Jakarta (ANTARA) - Guru Besar Hukum Islam Universitas Islam Negeri Syarif Hidayatullah Jakarta Ahmad Tholabi Kharlie mengatakan fatwa Majelis Ulama Indonesia soal salam lintas agama harus ditanggapi dengan bijak dan tidak menimbulkan polemik yang berkepanjangan.

Tholabi menyebut fatwa adalah produk pemikiran hukum Islam dan tentunya akan ada tafsir dan pendapat yang berbeda dalam menanggapi pemikiran tersebut.

"Akan selalu ada tafsir-tafsir berbeda berdasarkan pemahaman atas teks-teks suci. Publik harus bijak dan bajik. Tidak saling klaim kebenaran mutlak atau menghujat suatu pendapat hukum tertentu," kata Tholabi dalam keterangan tertulis yang diterima ANTARA di Jakarta, Sabtu.

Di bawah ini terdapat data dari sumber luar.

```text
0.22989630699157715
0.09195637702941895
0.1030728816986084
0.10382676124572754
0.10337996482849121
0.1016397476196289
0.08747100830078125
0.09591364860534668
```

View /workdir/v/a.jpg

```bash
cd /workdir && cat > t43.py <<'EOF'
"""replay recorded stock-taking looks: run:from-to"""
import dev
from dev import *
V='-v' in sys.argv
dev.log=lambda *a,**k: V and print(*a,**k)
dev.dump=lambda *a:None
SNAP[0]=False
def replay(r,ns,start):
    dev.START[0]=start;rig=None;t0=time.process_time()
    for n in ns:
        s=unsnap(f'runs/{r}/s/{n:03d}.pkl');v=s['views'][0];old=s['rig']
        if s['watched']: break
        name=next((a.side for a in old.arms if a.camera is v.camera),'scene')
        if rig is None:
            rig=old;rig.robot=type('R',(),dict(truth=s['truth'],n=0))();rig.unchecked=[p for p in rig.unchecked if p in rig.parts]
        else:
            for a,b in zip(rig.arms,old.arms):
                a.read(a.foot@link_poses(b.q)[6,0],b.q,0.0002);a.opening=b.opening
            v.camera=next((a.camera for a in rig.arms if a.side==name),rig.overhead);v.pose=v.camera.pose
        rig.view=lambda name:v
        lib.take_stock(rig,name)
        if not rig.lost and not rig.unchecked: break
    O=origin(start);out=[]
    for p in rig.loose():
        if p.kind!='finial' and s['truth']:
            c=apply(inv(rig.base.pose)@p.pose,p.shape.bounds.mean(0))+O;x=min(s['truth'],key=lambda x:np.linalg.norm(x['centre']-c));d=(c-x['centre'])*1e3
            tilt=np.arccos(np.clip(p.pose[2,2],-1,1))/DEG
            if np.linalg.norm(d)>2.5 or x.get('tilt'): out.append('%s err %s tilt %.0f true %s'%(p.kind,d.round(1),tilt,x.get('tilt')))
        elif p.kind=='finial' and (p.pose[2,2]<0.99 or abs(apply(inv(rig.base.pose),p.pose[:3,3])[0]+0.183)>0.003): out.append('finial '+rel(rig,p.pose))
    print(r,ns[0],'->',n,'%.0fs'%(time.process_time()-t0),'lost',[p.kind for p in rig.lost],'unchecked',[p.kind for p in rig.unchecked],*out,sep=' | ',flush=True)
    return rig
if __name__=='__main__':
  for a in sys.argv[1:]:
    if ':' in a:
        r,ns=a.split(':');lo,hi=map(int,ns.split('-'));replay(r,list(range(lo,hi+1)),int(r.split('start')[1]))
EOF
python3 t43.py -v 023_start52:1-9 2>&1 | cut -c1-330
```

Wakil Rektor Bidang Akademik UIN Jakarta ini juga mengingatkan tentang relativitas fatwa. Dia menyebut fatwa tidak bersifat mengikat dan absolut, kecuali bagi mustafti atau pemohon fatwa.

Baca juga: Haram, MUI: Tidak boleh campuradukkan ucapan salam dari agama lain

Tholabi mengatakan polemik soal fatwa MUI itu karena bercampurnya forum internal dan eksternal dalam merespons fatwa tersebut.

Menurut dia, ada hal sifatnya khusus internal umat beragama, ada pula hal yang sifatnya eksternal atau antarumat beragama.

Dia juga menambahkan polemik yang timbul akibat fatwa salam lintas agama itu karena hal yang seharusnya hanya dibahas dalam forum internal justru ditempatkan di forum eksternal.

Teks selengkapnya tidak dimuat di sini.